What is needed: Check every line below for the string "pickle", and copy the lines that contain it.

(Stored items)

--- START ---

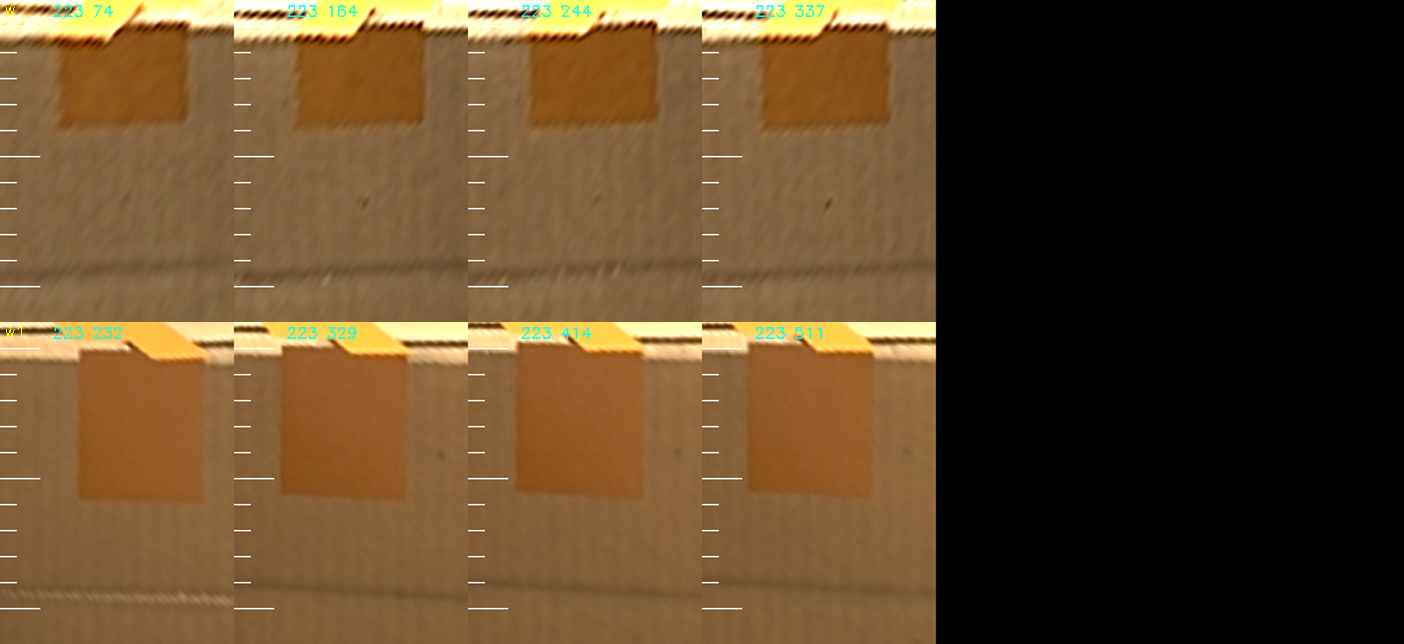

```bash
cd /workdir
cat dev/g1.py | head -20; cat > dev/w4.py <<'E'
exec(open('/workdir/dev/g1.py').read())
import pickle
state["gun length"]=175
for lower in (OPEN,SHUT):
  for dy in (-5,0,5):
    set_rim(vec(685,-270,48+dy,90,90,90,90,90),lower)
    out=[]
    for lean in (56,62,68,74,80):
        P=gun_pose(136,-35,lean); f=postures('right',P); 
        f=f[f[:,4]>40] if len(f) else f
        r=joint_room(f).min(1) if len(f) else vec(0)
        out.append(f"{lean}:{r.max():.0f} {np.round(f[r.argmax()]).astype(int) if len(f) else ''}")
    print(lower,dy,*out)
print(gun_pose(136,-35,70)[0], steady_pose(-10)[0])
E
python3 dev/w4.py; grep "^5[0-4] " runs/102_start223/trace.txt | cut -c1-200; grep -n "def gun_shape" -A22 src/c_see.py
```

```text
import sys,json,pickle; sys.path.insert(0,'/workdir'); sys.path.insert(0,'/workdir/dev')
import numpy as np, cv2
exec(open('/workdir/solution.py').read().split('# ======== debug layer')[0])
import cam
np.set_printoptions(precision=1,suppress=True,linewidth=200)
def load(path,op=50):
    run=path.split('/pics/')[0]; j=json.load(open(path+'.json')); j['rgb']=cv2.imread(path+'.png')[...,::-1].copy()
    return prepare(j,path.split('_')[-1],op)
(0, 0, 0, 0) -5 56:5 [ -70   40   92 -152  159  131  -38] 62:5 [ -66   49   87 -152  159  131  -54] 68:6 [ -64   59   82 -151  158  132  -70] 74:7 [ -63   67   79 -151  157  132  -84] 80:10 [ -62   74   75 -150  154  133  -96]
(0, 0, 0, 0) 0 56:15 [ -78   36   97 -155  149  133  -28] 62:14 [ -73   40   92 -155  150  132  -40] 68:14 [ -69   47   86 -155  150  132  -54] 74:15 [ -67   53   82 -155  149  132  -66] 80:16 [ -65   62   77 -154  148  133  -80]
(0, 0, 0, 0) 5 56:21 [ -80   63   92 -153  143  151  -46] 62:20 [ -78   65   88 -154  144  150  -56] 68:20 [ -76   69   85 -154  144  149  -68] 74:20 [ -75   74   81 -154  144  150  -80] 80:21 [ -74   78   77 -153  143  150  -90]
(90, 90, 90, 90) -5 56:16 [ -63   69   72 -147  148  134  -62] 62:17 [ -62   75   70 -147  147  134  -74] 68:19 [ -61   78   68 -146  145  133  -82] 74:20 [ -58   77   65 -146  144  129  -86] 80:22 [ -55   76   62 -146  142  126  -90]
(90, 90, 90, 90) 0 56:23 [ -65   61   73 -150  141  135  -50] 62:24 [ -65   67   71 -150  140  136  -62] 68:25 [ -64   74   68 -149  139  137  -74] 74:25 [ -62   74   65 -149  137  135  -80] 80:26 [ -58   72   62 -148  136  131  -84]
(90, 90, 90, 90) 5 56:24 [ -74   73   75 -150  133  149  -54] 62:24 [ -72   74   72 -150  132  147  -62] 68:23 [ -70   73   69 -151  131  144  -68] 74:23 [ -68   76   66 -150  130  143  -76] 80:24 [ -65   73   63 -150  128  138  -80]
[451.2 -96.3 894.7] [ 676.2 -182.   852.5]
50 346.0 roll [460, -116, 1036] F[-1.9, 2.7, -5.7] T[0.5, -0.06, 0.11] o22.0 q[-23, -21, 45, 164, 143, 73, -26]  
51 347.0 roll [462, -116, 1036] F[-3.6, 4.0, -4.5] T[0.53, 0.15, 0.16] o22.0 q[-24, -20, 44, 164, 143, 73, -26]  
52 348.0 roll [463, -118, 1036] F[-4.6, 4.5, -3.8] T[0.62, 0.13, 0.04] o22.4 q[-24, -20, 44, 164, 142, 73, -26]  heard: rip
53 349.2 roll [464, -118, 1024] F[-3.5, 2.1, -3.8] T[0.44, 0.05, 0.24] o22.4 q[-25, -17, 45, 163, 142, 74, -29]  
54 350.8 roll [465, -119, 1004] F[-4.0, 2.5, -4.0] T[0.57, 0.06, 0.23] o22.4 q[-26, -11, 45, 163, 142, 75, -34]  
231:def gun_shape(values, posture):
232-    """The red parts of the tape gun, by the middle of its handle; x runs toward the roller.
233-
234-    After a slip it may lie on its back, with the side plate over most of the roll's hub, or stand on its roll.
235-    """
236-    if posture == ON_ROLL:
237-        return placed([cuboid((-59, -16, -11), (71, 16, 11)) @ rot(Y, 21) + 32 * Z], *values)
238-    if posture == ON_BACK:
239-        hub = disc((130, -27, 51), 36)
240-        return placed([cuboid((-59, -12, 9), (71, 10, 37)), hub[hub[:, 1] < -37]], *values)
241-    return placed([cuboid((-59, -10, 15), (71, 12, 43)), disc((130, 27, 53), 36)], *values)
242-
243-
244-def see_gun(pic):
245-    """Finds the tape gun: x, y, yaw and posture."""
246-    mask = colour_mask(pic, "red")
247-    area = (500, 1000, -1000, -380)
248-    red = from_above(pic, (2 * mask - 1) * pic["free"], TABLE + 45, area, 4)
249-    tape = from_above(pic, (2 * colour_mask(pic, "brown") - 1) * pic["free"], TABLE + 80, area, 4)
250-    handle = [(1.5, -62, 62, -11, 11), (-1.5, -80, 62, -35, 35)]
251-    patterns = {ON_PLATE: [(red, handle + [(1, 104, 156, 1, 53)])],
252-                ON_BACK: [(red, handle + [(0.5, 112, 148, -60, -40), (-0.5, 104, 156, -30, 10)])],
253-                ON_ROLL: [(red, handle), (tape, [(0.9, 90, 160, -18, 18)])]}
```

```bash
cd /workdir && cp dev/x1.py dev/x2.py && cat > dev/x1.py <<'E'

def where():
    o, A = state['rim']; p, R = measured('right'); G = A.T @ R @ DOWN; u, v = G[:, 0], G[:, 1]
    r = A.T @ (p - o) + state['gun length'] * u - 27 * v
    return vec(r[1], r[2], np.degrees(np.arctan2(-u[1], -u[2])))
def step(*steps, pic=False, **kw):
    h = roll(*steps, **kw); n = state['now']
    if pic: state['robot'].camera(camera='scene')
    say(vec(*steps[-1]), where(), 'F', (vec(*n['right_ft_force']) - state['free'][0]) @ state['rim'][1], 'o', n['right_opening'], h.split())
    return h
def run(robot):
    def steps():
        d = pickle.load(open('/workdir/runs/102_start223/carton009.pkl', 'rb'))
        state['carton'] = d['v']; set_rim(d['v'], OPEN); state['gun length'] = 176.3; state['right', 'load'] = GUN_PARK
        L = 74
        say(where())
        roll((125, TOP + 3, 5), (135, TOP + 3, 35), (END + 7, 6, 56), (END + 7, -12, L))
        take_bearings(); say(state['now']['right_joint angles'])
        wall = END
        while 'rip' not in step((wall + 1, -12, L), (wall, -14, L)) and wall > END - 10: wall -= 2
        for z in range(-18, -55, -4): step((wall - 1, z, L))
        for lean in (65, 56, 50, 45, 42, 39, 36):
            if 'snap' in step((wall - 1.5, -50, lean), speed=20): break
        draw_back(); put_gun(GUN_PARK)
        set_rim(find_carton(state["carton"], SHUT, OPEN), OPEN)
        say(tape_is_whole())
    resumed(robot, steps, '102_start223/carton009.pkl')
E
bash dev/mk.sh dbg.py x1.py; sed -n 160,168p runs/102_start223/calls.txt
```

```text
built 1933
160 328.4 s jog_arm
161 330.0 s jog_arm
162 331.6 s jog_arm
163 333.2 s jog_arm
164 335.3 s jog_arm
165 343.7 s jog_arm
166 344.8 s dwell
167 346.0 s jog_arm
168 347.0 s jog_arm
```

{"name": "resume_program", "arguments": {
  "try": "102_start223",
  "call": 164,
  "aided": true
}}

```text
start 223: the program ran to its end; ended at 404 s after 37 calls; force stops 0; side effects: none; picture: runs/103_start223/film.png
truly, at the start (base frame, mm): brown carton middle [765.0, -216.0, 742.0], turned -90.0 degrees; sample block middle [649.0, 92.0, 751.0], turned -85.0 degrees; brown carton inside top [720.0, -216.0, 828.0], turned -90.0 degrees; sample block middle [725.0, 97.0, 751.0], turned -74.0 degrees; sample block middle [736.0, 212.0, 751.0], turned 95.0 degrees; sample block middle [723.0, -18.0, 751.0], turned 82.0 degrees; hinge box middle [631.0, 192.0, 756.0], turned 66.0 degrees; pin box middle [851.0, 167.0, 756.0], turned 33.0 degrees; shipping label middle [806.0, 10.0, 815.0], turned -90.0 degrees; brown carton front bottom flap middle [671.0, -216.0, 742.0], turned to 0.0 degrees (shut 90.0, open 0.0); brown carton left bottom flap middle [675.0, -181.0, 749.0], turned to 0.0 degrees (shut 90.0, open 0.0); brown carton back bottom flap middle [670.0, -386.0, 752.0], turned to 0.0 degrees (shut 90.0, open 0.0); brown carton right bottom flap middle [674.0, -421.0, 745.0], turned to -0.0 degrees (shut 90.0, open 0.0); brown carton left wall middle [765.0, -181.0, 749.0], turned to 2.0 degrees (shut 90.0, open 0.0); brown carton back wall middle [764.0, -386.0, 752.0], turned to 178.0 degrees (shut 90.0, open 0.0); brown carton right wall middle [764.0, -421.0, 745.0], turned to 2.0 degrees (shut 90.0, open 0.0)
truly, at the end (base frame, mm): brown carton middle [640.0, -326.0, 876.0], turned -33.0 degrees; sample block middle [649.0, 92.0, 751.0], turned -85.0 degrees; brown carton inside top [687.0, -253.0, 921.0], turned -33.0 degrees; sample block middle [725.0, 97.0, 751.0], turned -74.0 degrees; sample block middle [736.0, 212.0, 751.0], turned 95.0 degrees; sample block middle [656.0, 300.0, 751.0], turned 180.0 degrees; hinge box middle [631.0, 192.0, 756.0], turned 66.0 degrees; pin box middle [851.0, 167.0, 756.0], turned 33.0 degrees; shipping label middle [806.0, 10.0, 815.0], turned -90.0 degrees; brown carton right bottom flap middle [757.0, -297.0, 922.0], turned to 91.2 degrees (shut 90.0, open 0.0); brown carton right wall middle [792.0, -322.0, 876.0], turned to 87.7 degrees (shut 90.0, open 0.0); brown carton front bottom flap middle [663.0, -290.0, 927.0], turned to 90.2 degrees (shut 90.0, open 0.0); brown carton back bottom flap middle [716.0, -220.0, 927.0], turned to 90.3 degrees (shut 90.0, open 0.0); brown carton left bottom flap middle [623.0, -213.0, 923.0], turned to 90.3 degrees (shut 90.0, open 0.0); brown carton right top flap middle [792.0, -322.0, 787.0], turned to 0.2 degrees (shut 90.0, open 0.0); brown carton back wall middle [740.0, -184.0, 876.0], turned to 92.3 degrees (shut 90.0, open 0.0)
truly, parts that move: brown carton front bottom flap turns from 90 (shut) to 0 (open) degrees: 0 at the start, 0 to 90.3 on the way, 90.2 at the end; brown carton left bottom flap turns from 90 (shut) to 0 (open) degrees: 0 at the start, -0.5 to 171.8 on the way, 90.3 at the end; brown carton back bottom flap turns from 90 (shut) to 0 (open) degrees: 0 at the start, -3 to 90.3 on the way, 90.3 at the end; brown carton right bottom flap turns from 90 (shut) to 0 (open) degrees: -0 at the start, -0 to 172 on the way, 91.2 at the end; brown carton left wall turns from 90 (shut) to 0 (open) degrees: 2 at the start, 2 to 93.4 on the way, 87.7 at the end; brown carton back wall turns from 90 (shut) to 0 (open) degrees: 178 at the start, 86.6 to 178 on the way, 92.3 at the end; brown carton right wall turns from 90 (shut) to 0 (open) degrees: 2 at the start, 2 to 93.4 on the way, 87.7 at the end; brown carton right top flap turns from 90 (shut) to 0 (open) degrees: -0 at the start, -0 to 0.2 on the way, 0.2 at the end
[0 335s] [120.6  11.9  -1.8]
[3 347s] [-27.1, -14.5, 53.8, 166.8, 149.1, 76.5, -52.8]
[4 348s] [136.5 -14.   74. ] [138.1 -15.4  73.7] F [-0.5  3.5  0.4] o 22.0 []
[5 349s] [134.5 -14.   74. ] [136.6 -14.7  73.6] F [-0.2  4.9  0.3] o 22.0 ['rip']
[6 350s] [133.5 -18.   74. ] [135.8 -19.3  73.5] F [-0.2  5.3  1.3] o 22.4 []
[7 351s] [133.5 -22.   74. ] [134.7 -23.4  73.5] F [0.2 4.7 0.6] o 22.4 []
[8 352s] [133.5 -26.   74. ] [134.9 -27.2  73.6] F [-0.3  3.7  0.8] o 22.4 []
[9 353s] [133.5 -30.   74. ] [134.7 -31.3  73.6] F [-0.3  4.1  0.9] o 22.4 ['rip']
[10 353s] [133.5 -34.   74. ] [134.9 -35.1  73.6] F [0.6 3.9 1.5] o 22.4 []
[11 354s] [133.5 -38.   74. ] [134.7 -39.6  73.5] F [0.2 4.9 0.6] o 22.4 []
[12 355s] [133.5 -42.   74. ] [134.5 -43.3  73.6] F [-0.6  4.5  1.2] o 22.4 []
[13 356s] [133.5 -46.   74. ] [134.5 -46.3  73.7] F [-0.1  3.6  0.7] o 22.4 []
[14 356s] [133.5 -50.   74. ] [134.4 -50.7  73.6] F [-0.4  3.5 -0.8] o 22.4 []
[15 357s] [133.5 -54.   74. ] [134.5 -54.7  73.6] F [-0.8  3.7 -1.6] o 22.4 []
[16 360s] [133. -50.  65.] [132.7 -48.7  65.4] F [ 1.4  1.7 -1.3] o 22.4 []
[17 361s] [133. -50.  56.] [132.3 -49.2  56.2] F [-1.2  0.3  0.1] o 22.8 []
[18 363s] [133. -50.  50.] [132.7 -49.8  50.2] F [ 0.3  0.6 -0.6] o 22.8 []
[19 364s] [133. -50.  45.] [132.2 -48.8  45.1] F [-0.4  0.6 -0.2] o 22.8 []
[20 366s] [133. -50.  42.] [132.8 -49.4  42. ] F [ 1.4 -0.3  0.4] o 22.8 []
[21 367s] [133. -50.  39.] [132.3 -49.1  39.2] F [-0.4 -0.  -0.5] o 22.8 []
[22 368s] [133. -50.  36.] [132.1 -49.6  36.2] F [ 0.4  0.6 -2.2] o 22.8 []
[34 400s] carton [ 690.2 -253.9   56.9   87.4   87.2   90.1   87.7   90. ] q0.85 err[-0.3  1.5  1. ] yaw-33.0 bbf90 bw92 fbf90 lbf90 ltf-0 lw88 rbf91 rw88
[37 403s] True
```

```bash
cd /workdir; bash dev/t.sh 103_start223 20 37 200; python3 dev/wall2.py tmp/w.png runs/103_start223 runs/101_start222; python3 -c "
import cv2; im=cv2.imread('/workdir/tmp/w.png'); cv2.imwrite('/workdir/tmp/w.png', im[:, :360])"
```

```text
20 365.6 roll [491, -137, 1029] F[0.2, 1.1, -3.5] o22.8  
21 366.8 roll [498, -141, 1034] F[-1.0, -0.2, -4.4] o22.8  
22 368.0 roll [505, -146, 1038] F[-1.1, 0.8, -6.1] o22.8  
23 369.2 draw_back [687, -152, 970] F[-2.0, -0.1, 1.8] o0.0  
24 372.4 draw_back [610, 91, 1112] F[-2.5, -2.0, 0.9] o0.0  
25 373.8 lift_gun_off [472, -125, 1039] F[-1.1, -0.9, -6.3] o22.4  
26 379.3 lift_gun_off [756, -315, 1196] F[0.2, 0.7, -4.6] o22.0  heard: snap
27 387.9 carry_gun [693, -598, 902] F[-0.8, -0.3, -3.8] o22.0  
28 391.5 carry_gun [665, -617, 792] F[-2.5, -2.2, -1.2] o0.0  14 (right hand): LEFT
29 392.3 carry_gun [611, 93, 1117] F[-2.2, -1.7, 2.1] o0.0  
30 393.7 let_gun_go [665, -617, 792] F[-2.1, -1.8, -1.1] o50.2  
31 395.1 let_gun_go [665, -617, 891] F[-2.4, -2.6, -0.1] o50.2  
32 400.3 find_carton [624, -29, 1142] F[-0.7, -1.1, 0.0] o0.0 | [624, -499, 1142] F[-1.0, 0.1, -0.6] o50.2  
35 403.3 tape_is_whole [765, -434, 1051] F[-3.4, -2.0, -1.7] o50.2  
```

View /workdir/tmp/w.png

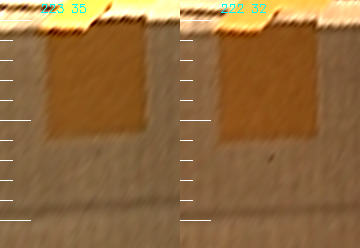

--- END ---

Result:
import pickle
import sys,json,pickle; sys.path.insert(0,'/workdir'); sys.path.insert(0,'/workdir/dev')
        d = pickle.load(open('/workdir/runs/102_start223/carton009.pkl', 'rb'))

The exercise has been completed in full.